Un conseil commun de la Fonction Publique (CCFP) utile

  • Comptes-rendus

Le CCFP du 7 mai 2026 a donné un avis sur l’article 5 d’un projet de loi concernant la protection des enfants. Cet article vise à « sécuriser les modalités de prise en charge des enfants », notamment dans les services publics.

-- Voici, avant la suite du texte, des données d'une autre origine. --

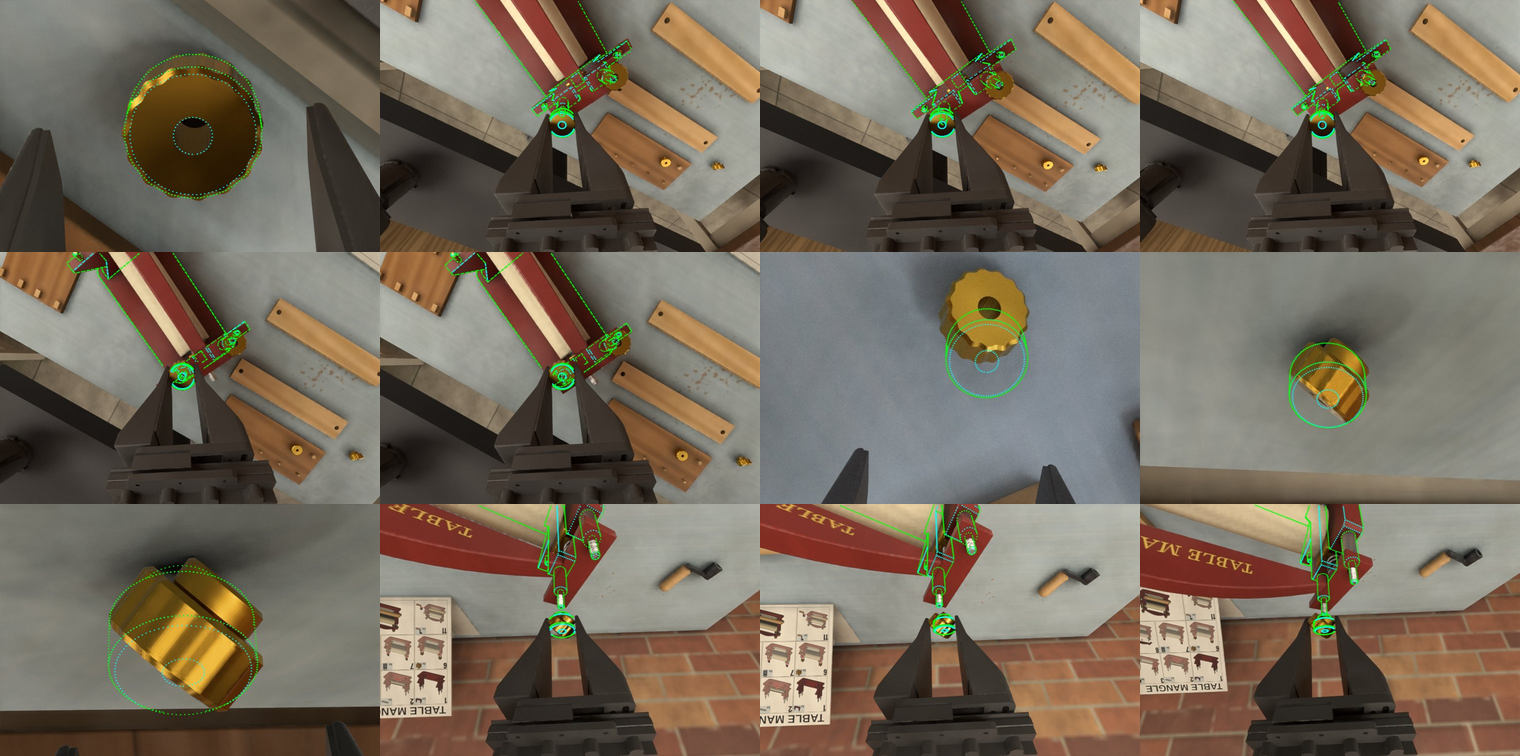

La protection des enfants est une priorité pour la CFDT Fonctions Publiques

La CFDT Fonctions Publiques a centré ses interventions uniquement sur le sujet débattu en CCFP. Elle a refusé de transformer cette instance en un lieu de revendications fourre-tout. La loi ne résoudra jamais tous les cas de violences sexuelles, physiques, psychiques, commises à l’encontre des enfants, dans des familles, ou par des agents publics chargés par la Nation de s’en occuper. La CFDT Fonctions Publiques a rappelé qu’elle sera toujours aux côtés des victimes. Elle souhaite un État de droit équilibré qui préfère la prévention des délits et des crimes, à une répression brutale qui ne traite pas les causes de la délinquance sexuelle et des violences physiques et psychiques envers les enfants. 

La CFDT approuve l’extension de l’attestation d’honorabilité

L’élargissement de la mise en place du mécanisme d’attestation d’honorabilité, selon le modèle qui existe déjà dans le domaine de l’action sociale et du sport semble une solution pertinente de prévention et de protection de l’enfant. L’agent public qui veut postuler sur un emploi en contact avec des enfants, devra le fournir à l’employeur public avant de prendre ses fonctions. Pour les agents déjà en poste, l’employeur devra en faire la demande régulièrement.

La présomption d’innocence ne doit pas être bafouée

La CFDT a souhaité que le texte en discussion ne soit pas un prétexte pour remettre en cause la présomption d’innocence des agents publics, ni pour évacuer la question des moyens supplémentaires nécessaires pour améliorer la protection des enfants.

Le ministère de l’éducation nationale au piquet

Le ministère de l’Éducation Nationale voulait se doter des pouvoirs de police administrative, et augmenter de 3 ans à 10 ans, la possibilité de garder en mémoire une sanction de 1er groupe pris à l’encontre d’un agent public qui aurait porté atteinte à la dignité d’un enfant. La CFDT a soutenu avec toutes les organisations syndicales, et même l’appui du représentant du gouvernement, les amendements de la FSU qui ont permis de ne pas faire aboutir ces 2 projets.

Vote global sur l’article 5 du PDL protection des enfants
Les 3 employeurs (État, Hospitalière, Territoriale) avec les organisations syndicales (OS) CFDT, UNSA, CGC, FAFP ont voté POUR. Les OS CGT, FO, FSU se sont ABSTENUES.